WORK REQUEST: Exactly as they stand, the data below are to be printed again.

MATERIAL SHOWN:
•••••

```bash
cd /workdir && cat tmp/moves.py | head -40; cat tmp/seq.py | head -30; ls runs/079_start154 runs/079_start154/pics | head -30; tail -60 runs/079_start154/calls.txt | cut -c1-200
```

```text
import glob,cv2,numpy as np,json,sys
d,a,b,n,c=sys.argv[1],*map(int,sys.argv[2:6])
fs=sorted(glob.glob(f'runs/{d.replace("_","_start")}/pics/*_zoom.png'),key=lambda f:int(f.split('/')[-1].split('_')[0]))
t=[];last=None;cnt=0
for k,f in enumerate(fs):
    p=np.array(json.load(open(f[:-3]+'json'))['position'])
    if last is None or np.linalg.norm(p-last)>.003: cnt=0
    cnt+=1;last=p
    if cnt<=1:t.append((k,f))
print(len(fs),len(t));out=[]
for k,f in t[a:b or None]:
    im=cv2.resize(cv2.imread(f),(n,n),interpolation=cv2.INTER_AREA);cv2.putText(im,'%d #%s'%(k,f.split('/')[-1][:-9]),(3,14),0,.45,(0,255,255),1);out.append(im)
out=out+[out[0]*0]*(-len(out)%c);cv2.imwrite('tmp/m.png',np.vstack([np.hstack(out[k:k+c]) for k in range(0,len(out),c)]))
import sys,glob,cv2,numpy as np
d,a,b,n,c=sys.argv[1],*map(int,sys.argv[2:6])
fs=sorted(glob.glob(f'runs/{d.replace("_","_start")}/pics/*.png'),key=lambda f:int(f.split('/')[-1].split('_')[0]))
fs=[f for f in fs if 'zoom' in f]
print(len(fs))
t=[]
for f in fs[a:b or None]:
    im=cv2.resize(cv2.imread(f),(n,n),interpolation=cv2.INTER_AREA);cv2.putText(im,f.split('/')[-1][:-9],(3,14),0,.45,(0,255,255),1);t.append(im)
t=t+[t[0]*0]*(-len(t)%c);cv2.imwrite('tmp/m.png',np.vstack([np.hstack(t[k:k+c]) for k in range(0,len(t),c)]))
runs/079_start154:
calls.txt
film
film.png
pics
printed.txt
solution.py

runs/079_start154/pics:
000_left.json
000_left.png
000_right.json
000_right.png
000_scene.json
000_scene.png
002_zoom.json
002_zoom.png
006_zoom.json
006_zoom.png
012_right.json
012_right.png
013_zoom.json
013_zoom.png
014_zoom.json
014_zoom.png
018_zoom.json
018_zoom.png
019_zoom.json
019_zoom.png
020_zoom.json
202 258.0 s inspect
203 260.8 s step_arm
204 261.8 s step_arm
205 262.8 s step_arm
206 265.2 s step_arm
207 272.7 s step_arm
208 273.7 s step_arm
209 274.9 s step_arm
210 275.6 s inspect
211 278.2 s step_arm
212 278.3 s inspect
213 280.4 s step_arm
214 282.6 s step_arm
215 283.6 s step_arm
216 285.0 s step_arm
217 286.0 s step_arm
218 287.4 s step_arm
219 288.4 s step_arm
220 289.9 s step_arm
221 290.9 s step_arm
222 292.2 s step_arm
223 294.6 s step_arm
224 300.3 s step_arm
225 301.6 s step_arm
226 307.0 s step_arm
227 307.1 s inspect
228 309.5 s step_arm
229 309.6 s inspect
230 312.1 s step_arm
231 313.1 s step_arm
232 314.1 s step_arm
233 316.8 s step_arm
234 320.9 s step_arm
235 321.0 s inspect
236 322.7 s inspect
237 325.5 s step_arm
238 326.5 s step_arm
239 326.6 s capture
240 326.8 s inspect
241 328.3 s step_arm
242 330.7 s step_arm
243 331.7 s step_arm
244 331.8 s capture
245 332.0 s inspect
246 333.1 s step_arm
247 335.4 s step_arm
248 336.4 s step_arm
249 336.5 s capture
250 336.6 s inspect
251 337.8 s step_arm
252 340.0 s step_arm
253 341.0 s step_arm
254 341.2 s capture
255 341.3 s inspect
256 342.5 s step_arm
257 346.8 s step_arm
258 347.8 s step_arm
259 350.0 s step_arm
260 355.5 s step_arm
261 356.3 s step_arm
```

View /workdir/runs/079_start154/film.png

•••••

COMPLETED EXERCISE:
```bash
cd /workdir && cat tmp/moves.py | head -40; cat tmp/seq.py | head -30; ls runs/079_start154 runs/079_start154/pics | head -30; tail -60 runs/079_start154/calls.txt | cut -c1-200
```

```text
import glob,cv2,numpy as np,json,sys
d,a,b,n,c=sys.argv[1],*map(int,sys.argv[2:6])
fs=sorted(glob.glob(f'runs/{d.replace("_","_start")}/pics/*_zoom.png'),key=lambda f:int(f.split('/')[-1].split('_')[0]))
t=[];last=None;cnt=0
for k,f in enumerate(fs):
    p=np.array(json.load(open(f[:-3]+'json'))['position'])
    if last is None or np.linalg.norm(p-last)>.003: cnt=0
    cnt+=1;last=p
    if cnt<=1:t.append((k,f))
print(len(fs),len(t));out=[]
for k,f in t[a:b or None]:
    im=cv2.resize(cv2.imread(f),(n,n),interpolation=cv2.INTER_AREA);cv2.putText(im,'%d #%s'%(k,f.split('/')[-1][:-9]),(3,14),0,.45,(0,255,255),1);out.append(im)
out=out+[out[0]*0]*(-len(out)%c);cv2.imwrite('tmp/m.png',np.vstack([np.hstack(out[k:k+c]) for k in range(0,len(out),c)]))
import sys,glob,cv2,numpy as np
d,a,b,n,c=sys.argv[1],*map(int,sys.argv[2:6])
fs=sorted(glob.glob(f'runs/{d.replace("_","_start")}/pics/*.png'),key=lambda f:int(f.split('/')[-1].split('_')[0]))
fs=[f for f in fs if 'zoom' in f]
print(len(fs))
t=[]
for f in fs[a:b or None]:
    im=cv2.resize(cv2.imread(f),(n,n),interpolation=cv2.INTER_AREA);cv2.putText(im,f.split('/')[-1][:-9],(3,14),0,.45,(0,255,255),1);t.append(im)
t=t+[t[0]*0]*(-len(t)%c);cv2.imwrite('tmp/m.png',np.vstack([np.hstack(t[k:k+c]) for k in range(0,len(t),c)]))
runs/079_start154:
calls.txt
film
film.png
pics
printed.txt
solution.py

runs/079_start154/pics:
000_left.json
000_left.png
000_right.json
000_right.png
000_scene.json
000_scene.png
002_zoom.json
002_zoom.png
006_zoom.json
006_zoom.png
012_right.json
012_right.png
013_zoom.json
013_zoom.png
014_zoom.json
014_zoom.png
018_zoom.json
018_zoom.png
019_zoom.json
019_zoom.png
020_zoom.json
202 258.0 s inspect
203 260.8 s step_arm
204 261.8 s step_arm
205 262.8 s step_arm
206 265.2 s step_arm
207 272.7 s step_arm
208 273.7 s step_arm
209 274.9 s step_arm
210 275.6 s inspect
211 278.2 s step_arm
212 278.3 s inspect
213 280.4 s step_arm
214 282.6 s step_arm
215 283.6 s step_arm
216 285.0 s step_arm
217 286.0 s step_arm
218 287.4 s step_arm
219 288.4 s step_arm
220 289.9 s step_arm
221 290.9 s step_arm
222 292.2 s step_arm
223 294.6 s step_arm
224 300.3 s step_arm
225 301.6 s step_arm
226 307.0 s step_arm
227 307.1 s inspect
228 309.5 s step_arm
229 309.6 s inspect
230 312.1 s step_arm
231 313.1 s step_arm
232 314.1 s step_arm
233 316.8 s step_arm
234 320.9 s step_arm
235 321.0 s inspect
236 322.7 s inspect
237 325.5 s step_arm
238 326.5 s step_arm
239 326.6 s capture
240 326.8 s inspect
241 328.3 s step_arm
242 330.7 s step_arm
243 331.7 s step_arm
244 331.8 s capture
245 332.0 s inspect
246 333.1 s step_arm
247 335.4 s step_arm
248 336.4 s step_arm
249 336.5 s capture
250 336.6 s inspect
251 337.8 s step_arm
252 340.0 s step_arm
253 341.0 s step_arm
254 341.2 s capture
255 341.3 s inspect
256 342.5 s step_arm
257 346.8 s step_arm
258 347.8 s step_arm
259 350.0 s step_arm
260 355.5 s step_arm
261 356.3 s step_arm
```

View /workdir/runs/079_start154/film.png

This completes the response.